CAC Screening Cost-effective for Statin Decisions in Hereditary CAD

The test isn’t widely reimbursed, but cost analysis suggests it is “economically prudent,” say researchers.

CAC Screening Cost-effective for Statin Decisions in Hereditary CAD

Among patients with a family history of coronary artery disease, the systematic use of coronary artery calcium (CAC) screening to guide treatment is more cost-effective than using the current pooled cohort equation thresholds for initiating statin therapy, according to a new analysis.

Specifically, when compared with treating patients who have an early family history of disease and a 10-year risk of atherosclerotic cardiovascular disease (ASCVD) ≥ 7.5%, using CAC as a decision aid for statin treatment in those with subclinical disease was $145 more expensive upfront but translated into an incremental cost-effectiveness ratio (ICER) of $15,014 per quality-adjusted life-year (QALY) gained. Use of CAC even remained cost-effective when the benefits of statin therapy were adjusted downward to reflect real-world use instead of the benefits reported in clinical trials.

The researchers, led by Prasanna Venkataraman, MBBS (Monash University/Baker Heart and Diabetes Research Institute, Melbourne, Australia), say the study suggests that improving access to CAC screening, which may require support from payers, “is both clinically justified and economically prudent.”

The paper was published January 13, 2021, in JACC: Cardiovascular Imaging.

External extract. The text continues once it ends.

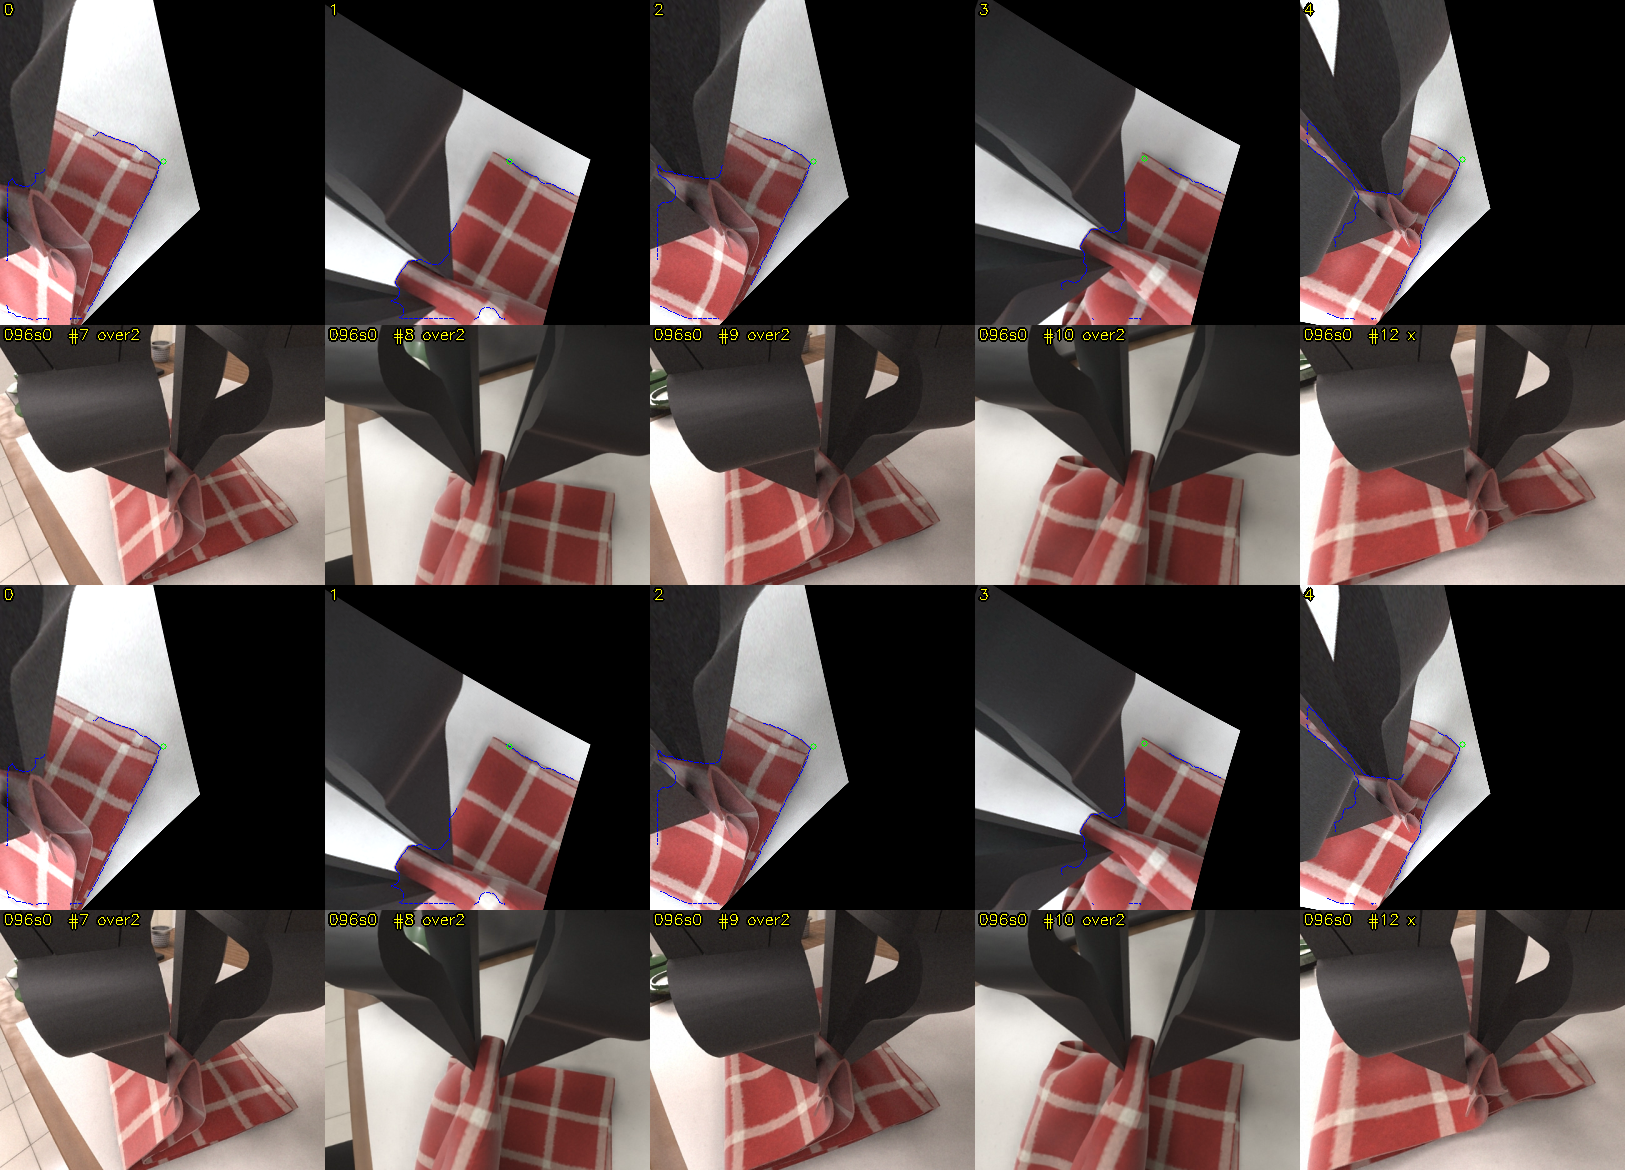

Fatima Rodriguez, MD (Stanford University School of Medicine, CA), who wasn’t involved in the study, said that if a patient has a family history of “early and aggressive” ASCVD but their estimated risk of disease is low according to the American College of Cardiology/American Heart Association (ACC/AHA) pooled cohort equations, she will request a CAC scan to help with the treatment decision, using the information alongside other risk markers, such as lipoprotein(a). If the CAC scan will not change treatment, such as in a patient with diabetes who should already be on a statin anyway, she won’t bother with the test. CAC can also be a tool to help identify high-risk patients who might benefit from primary prevention with aspirin, she added.

“However, the cost is not covered by most insurance companies, so patients must pay an out-of-pocket,” she told TCTMD via email. “This study adds to the growing literature that suggests that risk assessment with CAC is cost-effective and should be covered by insurance companies, particularly in patients where treatment decisions are uncertain.”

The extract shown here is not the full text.